Snoofing Cyber Security



In the context of network security, a snoofing attack is a situation in which one person or program successfully masquerades as another by falsifying data, thereby gaining an illegitimate advantage.

Many of the protocols in the TCP/IP suite do not provide mechanisms for authenticating the source or destination of a message. They are thus vulnerable to spoofing attacks when extra precautions are not taken by applications to verify the identity of the sending or receiving host.

IP spoofing and ARP spoofing, in particular, may be used to leverage man-in-the-middle attacks against hosts on a computer network. Spoofing attacks which take advantage of TCP/IP suite protocols may be mitigated with the use of firewalls capable of deep packet inspection or by taking measures to verify the identity of the sender or recipient of a message.

Some websites, especially pornographic paysites, allow access to their materials only from certain approved (login-) pages. This is enforced by checking the referrer header of the Hypertexttransferprotocol request. This referrer header however can be changed (known as “referrer spoofing” or “Ref-tar spoofing”), allowing users to gain unauthorized access to the materials.

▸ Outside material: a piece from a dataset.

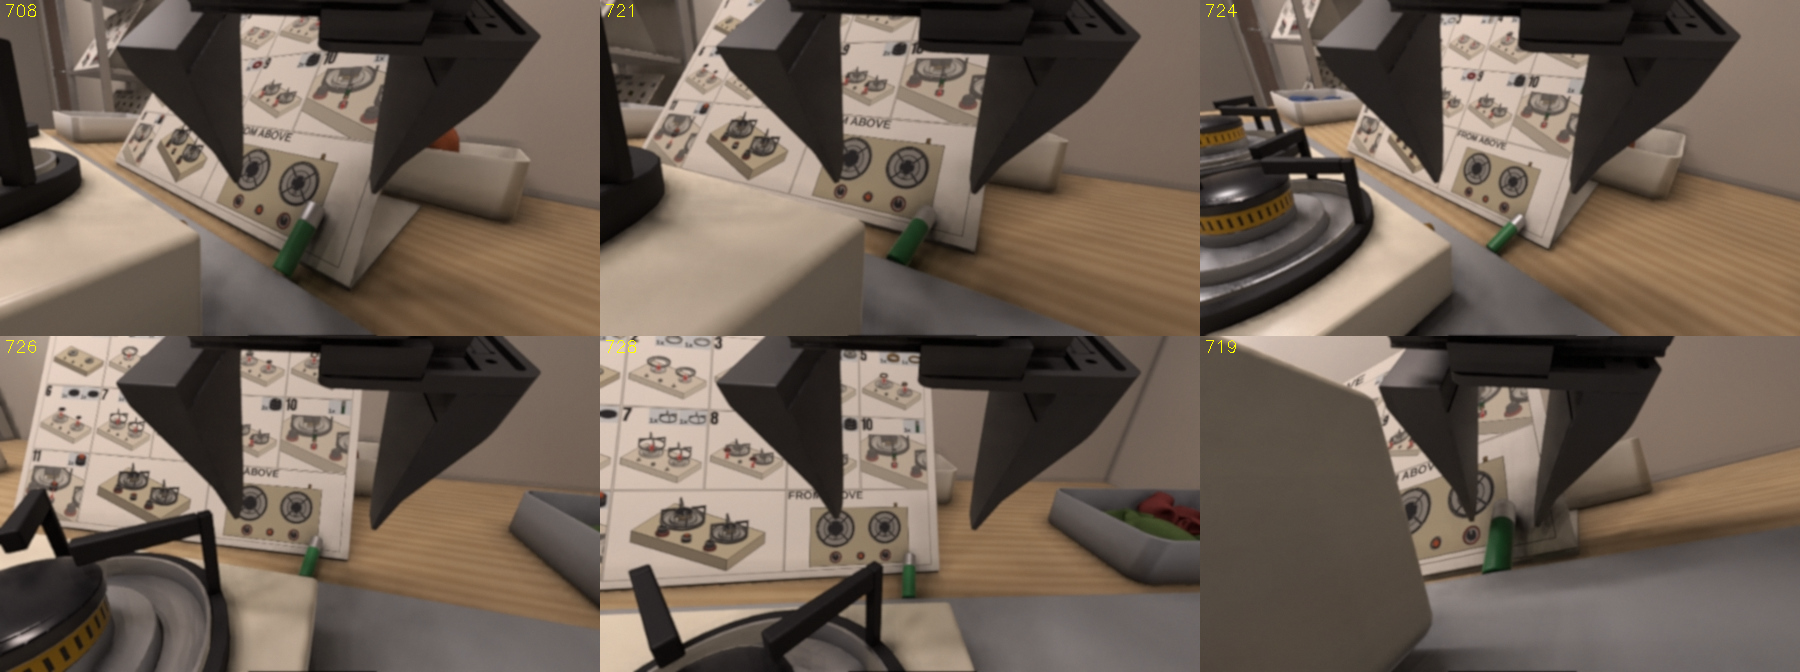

Spoofing can also refer to copyright holders placing distorted or unlistenable versions of works on file-sharing networks.

Public telephone networks often provide Caller ID information, which includes the caller’s name and number, with each call. However, some technologies (especially in Voice over IP (VoIP) networks) allow callers to forge Caller ID information and present false names and numbers.

Gateways between networks that allow such spoofing and other public networks then forward that false information. Since spoofed calls can originate from other countries, the laws in the receiver’s country may not apply to the caller. This limits laws’ effectiveness against the use of spoofed Caller ID information to further a scam.

The sender information shown in e-mails can be spoofed easily. This technique is commonly used by spammers to hide the origin of their e-mails and leads to problems such as misdirected bounces (i.e. e-mail spam backscatter).

E-mail address snoofing is done in quite the same way as writing a forged return address using snail mail. As long as the letter fits the protocol, (i.e. stamp, postal code) the SMTP protocol will send the message. It can be done using a mail server with telnet.